Maximizing channel count in test equipment is of the utmost importance, as this allows more devices to be tested in parallel, which, in turn, cuts testing time and cost for the end user. Switches are a key element in allowing channel increases, as they enable the tester to share its resources to support multiple DUTs. But more parallel controlled switches means more control lines, resulting in increased board space consumed. This severely restricts the channel density that can be realized.
Using SPI controlled switches in this situation offers significant benefits in terms of solution size and channel count. The SPI switches can be placed in a daisy-chain formation that massively reduces the number of digital lines needed as compared to a traditional solution.
Common Issues When Maximizing Channel Count
When developing a module where the main aim is to maximize channel count, board space becomes a commodity.

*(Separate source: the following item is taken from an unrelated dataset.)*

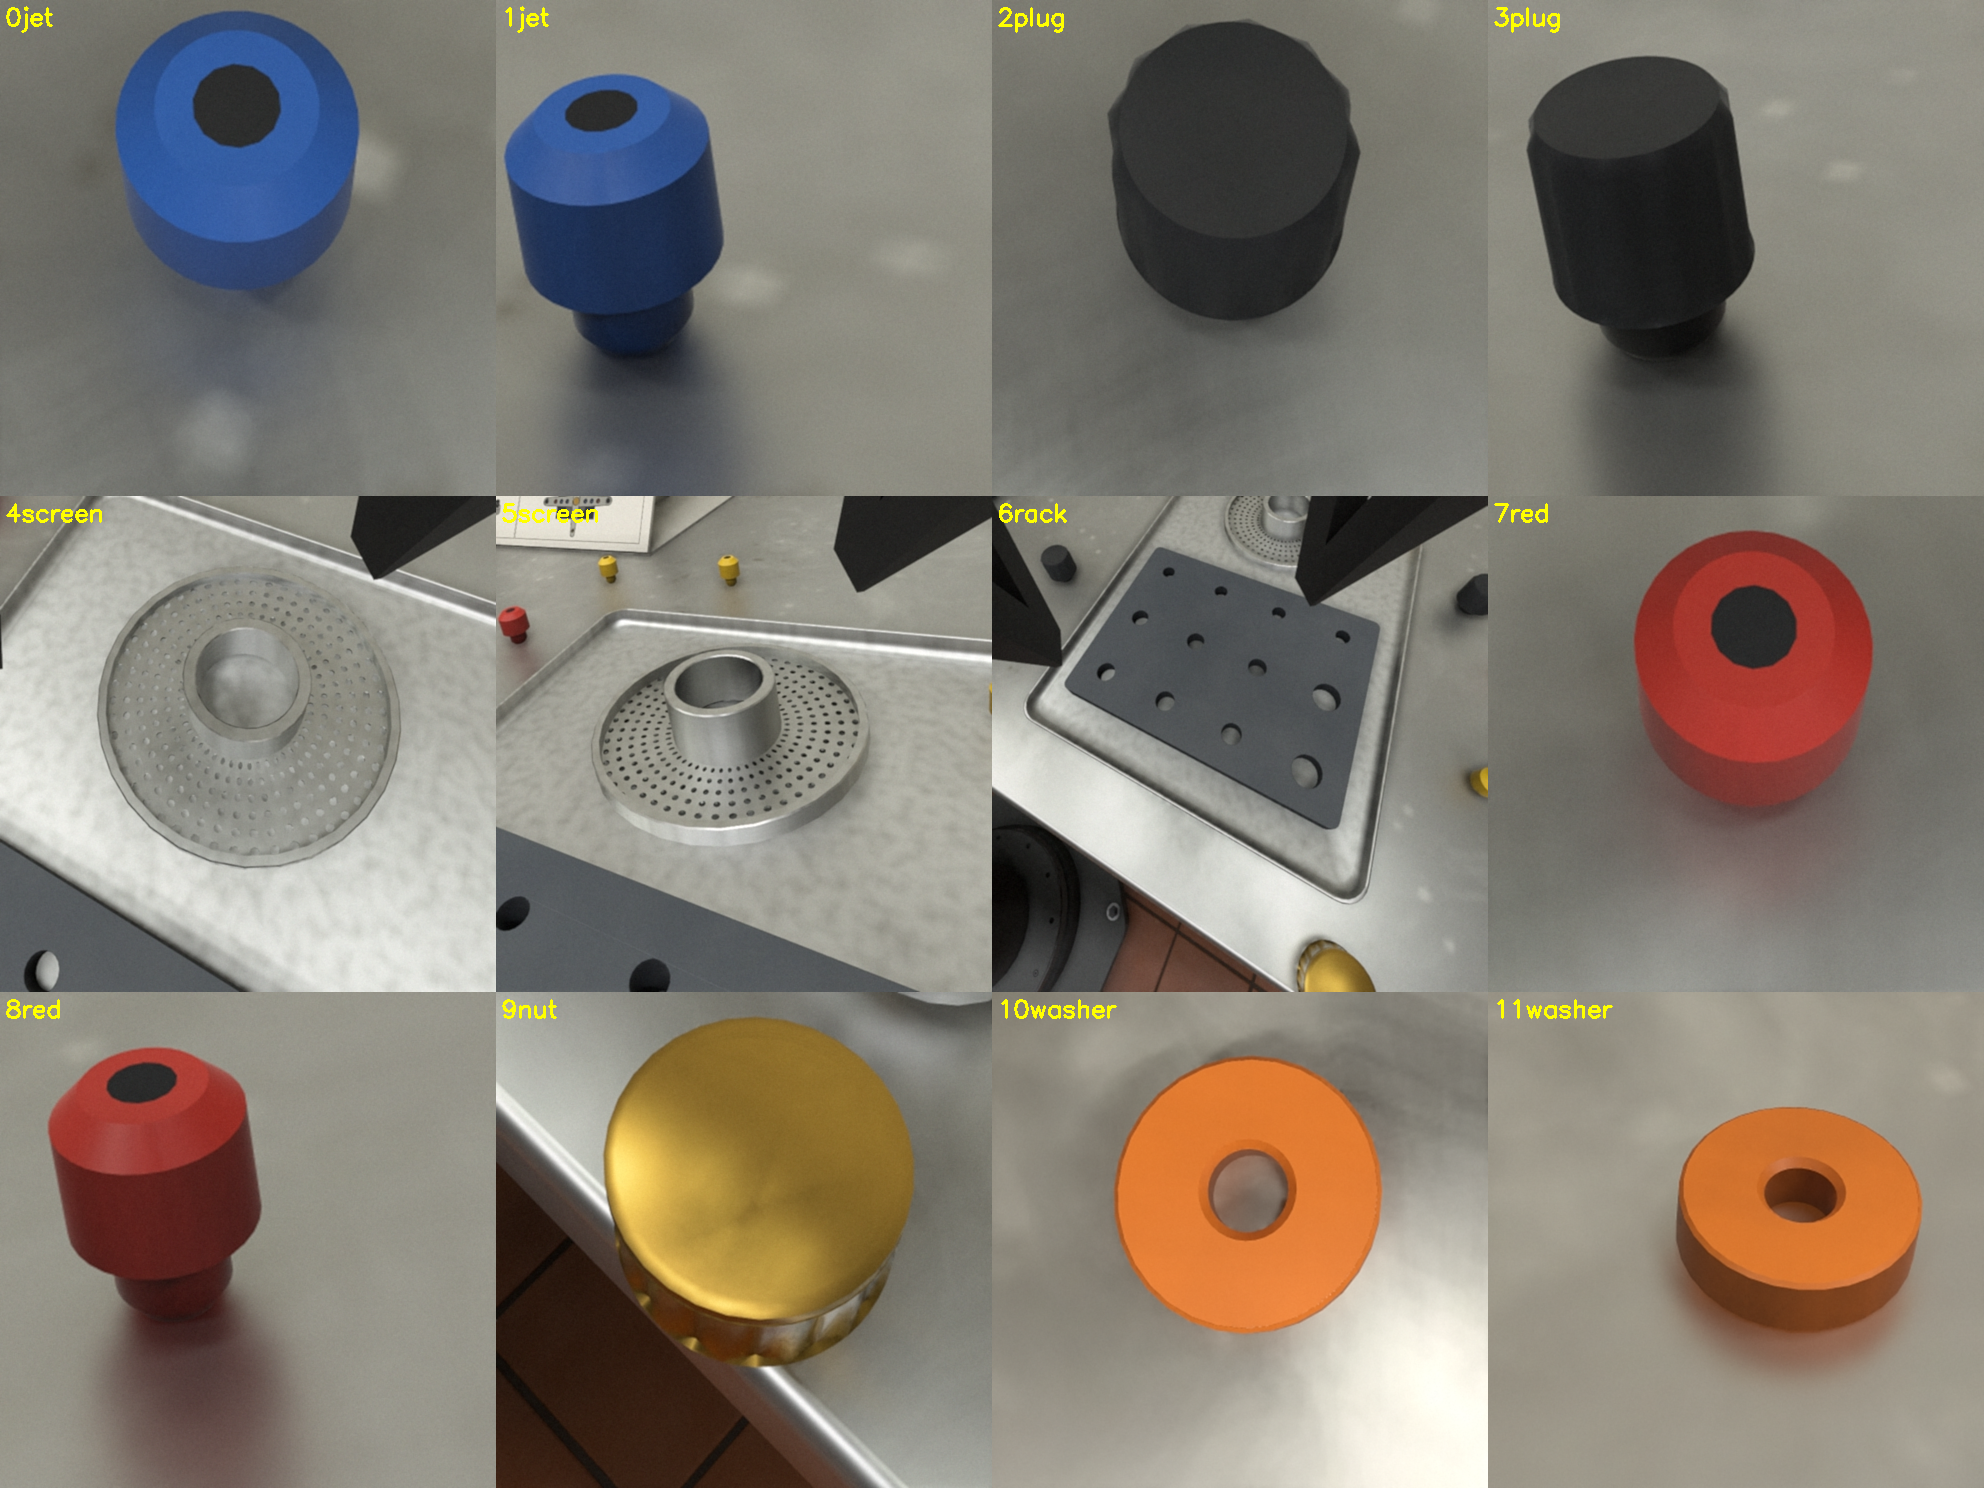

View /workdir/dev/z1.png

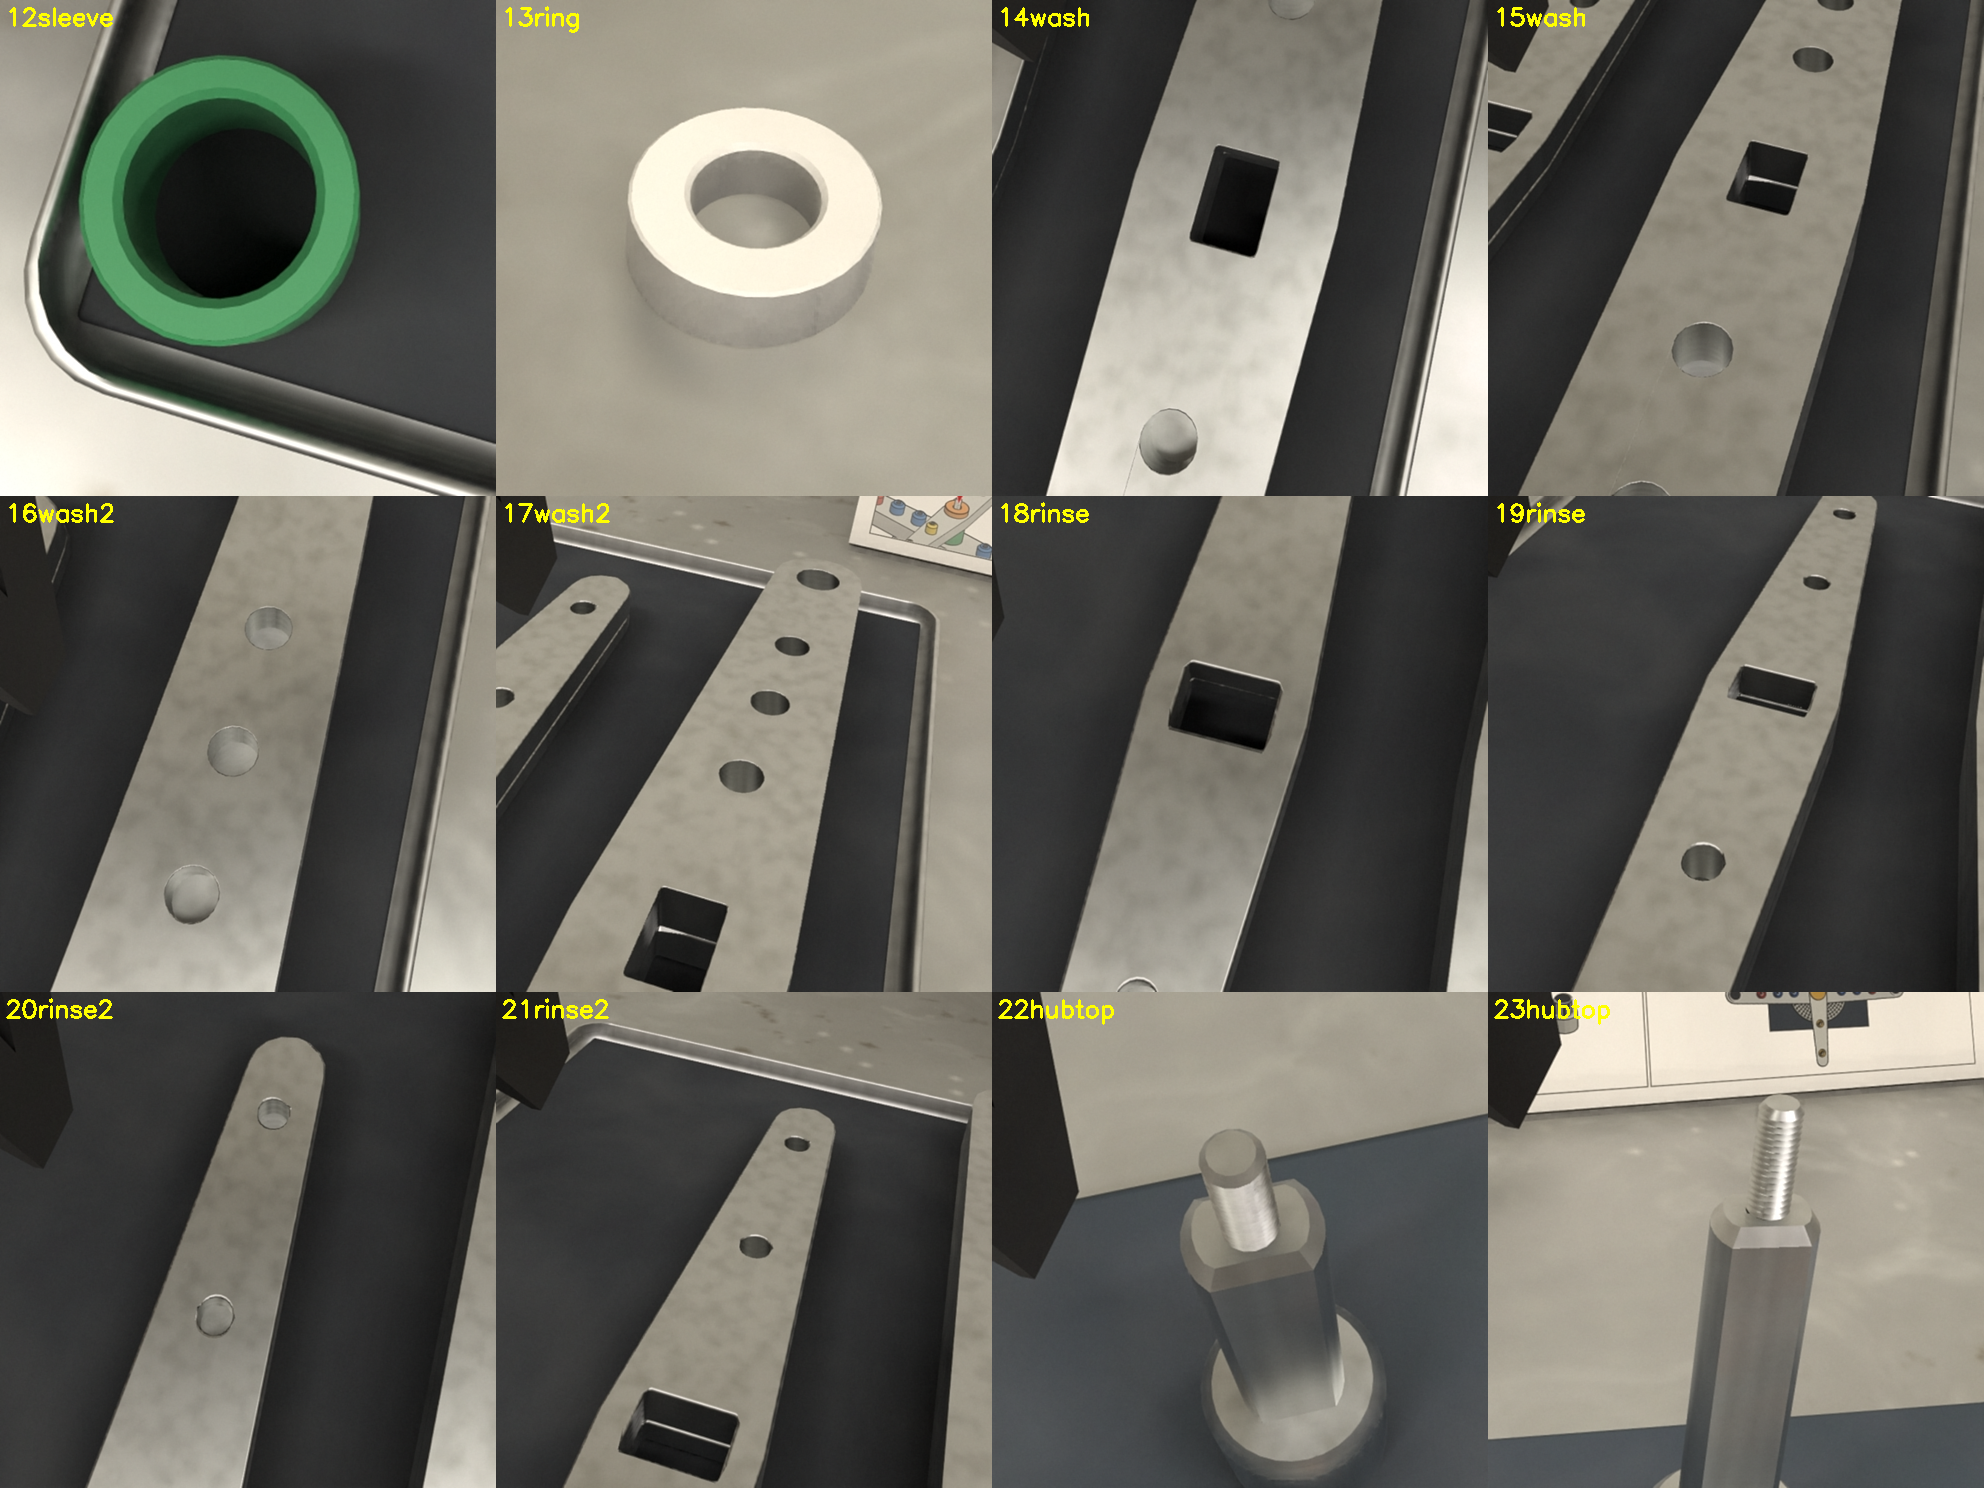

Switches are key to increasing channel count in a system but as the number of switches increase, board space is reduced not only by the switches themselves, but by the logic lines and associated devices needed to generate these logic lines. Ultimately the channel count that can be realized suffers because of the associated items needed to control the switch itself.
Traditional Parallel Switch Solution
The most common solution to increasing channel density is to use switches that are controlled by parallel logic signals. This requires a large amount of GPIO signals that a standard microcontroller would not be able to supply. A solution to generating the GPIO signals is using serial-to-parallel converters. These devices output parallel signals and are configured by serial protocols such as I2C and SPI.
Figure 1 is a layout, showing eight ADG1412 quad, single-pole single-throw (SPST) switches in a 4 × 8 crosspoint configuration on a 6-layer board. The switches are controlled by two serial-to-parallel converters with the serial lines coming from a controller board. Each converter supplies 16 GPIO lines each that are distributed between the eight switches. The layout shows the footprints of the devices, supply decoupling capacitors, and the digital control signals in gray. The size of 4 × 8 matrix solution using the parallel controlled switches is 35.6 mm × 19 mm, which occupies an area of 676.4 mm2.
Figure 1. Parallel controlled switch 4x8 matrix layout.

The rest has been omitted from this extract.